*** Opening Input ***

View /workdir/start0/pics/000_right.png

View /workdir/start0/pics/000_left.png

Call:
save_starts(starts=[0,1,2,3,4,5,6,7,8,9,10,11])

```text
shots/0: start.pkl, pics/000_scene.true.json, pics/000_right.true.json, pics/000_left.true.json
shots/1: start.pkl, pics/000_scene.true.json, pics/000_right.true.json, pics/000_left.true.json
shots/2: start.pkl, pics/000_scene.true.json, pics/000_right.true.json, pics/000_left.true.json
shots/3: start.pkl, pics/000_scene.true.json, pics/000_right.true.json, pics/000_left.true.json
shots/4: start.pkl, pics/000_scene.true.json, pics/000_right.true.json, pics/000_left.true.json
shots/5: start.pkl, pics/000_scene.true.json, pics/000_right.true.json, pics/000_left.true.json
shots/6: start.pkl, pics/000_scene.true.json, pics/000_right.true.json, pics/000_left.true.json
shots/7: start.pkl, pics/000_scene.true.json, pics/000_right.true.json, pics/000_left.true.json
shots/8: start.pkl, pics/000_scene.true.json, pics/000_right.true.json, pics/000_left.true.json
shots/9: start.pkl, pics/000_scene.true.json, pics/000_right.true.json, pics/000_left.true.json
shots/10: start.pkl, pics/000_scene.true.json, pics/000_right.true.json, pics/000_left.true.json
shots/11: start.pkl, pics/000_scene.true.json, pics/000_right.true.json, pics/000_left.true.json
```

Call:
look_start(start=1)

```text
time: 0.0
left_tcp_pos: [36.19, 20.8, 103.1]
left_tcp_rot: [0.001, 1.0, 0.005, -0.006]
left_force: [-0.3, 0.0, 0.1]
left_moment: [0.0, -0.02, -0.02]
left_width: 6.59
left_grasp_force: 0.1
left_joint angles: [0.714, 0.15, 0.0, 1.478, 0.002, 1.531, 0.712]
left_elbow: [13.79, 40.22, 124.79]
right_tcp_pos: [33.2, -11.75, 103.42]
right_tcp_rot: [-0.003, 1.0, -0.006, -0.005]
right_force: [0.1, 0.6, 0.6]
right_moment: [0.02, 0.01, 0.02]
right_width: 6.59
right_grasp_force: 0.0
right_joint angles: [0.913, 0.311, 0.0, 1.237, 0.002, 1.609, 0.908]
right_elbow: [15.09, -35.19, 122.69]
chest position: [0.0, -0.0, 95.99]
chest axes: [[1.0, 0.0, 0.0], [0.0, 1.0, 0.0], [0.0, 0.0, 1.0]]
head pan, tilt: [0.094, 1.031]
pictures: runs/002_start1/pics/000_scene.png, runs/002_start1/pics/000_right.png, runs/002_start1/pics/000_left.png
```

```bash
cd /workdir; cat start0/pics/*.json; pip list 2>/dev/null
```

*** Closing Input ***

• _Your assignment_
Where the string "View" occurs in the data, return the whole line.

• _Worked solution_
View /workdir/start0/pics/000_right.png
View /workdir/start0/pics/000_left.png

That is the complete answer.